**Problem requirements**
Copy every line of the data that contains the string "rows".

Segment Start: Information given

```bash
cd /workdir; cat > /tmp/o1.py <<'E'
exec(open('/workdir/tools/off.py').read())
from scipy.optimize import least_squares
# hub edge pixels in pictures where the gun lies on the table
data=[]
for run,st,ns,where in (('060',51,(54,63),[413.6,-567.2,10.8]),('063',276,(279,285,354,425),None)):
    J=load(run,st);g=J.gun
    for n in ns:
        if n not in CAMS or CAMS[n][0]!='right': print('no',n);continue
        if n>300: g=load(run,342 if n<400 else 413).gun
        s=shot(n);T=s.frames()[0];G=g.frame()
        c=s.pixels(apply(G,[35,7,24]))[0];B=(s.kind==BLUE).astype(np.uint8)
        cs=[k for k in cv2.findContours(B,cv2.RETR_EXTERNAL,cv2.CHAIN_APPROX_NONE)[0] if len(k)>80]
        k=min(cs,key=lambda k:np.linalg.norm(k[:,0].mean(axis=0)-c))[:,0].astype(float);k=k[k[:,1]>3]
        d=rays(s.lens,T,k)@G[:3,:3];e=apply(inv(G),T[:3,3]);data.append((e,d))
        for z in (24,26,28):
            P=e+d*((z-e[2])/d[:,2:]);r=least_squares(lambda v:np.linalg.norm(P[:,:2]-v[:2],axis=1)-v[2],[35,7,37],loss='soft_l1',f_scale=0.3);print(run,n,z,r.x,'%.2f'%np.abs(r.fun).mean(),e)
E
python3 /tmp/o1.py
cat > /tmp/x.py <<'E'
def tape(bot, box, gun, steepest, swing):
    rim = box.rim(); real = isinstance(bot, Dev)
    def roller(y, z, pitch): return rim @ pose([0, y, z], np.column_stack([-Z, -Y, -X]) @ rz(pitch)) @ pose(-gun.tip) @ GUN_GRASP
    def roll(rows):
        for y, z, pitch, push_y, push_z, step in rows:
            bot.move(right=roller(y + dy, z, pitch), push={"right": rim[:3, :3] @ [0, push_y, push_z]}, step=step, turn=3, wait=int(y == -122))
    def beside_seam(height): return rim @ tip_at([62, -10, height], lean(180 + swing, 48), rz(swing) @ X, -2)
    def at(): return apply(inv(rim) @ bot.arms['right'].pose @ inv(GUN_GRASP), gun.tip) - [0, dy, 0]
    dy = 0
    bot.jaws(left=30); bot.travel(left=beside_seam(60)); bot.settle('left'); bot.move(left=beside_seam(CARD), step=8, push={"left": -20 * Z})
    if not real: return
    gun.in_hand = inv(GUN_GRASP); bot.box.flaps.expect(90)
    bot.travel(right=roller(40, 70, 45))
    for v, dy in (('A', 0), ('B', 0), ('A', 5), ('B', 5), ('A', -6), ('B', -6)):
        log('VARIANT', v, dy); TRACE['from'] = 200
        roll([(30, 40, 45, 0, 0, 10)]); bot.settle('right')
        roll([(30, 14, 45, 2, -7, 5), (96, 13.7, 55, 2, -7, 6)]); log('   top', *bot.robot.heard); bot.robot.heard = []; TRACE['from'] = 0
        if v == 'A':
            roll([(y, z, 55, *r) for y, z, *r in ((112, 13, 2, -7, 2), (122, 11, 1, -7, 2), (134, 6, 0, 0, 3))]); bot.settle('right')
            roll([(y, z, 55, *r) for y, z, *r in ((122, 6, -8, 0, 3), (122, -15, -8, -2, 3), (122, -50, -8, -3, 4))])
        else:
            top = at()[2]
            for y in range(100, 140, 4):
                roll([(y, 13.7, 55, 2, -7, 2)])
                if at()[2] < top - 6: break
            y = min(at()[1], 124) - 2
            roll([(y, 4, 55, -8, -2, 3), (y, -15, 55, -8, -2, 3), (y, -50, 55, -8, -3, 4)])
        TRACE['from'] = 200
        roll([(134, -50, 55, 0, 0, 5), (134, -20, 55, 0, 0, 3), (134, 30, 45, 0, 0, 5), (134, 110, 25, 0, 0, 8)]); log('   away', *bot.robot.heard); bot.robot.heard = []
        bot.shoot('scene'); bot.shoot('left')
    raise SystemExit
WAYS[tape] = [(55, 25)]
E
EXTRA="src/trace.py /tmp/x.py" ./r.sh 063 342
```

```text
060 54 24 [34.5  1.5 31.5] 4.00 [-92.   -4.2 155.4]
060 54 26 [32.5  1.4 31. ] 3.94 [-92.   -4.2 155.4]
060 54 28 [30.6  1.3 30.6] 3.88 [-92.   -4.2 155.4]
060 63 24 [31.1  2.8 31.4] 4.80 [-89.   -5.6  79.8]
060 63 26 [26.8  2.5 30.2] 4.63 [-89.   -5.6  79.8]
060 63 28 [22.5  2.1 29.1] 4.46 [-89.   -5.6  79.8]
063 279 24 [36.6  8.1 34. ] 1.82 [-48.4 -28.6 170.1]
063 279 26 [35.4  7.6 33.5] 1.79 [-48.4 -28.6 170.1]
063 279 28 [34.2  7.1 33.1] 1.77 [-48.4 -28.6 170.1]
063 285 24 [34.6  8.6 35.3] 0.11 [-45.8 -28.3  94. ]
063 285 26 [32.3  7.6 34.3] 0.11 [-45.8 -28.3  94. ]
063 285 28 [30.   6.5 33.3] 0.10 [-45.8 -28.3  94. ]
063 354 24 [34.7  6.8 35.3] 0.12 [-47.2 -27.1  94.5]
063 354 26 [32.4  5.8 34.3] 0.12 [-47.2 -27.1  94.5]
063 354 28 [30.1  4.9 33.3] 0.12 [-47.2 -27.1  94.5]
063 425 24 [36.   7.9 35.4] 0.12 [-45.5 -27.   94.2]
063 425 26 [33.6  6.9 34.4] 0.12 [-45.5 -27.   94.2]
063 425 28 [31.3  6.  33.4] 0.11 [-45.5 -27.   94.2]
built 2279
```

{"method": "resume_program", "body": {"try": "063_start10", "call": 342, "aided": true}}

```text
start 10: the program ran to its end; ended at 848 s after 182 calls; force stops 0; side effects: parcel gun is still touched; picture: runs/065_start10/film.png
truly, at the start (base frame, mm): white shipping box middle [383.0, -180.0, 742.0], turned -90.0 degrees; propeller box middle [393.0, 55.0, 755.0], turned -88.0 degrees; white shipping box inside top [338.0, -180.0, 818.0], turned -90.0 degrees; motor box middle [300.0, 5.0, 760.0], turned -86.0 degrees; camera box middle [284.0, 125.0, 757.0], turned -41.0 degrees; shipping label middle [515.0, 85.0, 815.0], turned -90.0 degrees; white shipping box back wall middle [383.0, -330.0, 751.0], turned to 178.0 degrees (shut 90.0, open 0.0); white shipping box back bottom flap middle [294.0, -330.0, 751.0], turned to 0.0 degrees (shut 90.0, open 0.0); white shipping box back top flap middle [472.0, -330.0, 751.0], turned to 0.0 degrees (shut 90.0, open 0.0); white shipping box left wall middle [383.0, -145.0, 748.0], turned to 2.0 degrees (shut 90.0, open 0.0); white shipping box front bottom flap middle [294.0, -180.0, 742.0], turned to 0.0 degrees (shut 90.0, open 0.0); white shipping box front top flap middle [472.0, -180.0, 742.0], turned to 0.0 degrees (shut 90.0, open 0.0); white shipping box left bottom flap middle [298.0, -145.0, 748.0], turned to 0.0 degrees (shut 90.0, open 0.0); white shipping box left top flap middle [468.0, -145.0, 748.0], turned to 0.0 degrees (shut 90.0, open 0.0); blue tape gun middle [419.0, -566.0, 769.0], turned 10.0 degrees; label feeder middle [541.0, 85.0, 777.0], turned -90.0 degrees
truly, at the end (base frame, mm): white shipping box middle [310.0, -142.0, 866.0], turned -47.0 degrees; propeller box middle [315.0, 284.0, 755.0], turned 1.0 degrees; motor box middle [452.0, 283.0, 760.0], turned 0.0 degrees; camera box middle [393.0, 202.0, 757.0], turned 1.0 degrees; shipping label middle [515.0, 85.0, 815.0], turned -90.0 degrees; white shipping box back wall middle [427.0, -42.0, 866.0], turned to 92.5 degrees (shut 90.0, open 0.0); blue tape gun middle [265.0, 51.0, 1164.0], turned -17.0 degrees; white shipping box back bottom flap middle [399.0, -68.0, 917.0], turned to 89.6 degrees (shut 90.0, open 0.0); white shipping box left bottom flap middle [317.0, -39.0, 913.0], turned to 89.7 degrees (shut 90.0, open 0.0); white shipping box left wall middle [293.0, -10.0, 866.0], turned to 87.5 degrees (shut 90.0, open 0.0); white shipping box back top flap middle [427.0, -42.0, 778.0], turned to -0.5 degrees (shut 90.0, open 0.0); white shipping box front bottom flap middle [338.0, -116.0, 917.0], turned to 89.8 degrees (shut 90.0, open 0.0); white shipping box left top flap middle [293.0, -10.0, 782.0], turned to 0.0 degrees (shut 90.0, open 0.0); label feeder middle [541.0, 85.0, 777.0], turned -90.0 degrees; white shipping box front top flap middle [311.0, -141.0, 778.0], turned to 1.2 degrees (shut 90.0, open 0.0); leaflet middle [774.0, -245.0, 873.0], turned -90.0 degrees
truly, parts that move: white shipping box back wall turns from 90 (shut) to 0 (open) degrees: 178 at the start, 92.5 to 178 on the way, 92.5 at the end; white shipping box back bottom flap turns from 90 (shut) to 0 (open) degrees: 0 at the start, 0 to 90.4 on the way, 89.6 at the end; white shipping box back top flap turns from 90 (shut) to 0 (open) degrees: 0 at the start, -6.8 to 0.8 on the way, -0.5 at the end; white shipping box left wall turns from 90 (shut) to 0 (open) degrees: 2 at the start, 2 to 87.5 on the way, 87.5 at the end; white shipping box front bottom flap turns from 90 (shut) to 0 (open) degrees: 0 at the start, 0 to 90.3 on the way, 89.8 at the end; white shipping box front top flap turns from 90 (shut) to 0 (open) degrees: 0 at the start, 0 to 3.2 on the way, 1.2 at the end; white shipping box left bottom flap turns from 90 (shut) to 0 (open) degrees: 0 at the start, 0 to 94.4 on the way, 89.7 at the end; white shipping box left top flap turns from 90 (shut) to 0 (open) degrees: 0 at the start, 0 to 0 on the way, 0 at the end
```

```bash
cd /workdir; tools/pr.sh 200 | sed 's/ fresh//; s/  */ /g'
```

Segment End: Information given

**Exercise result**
    def roll(rows):
        for y, z, pitch, push_y, push_z, step in rows:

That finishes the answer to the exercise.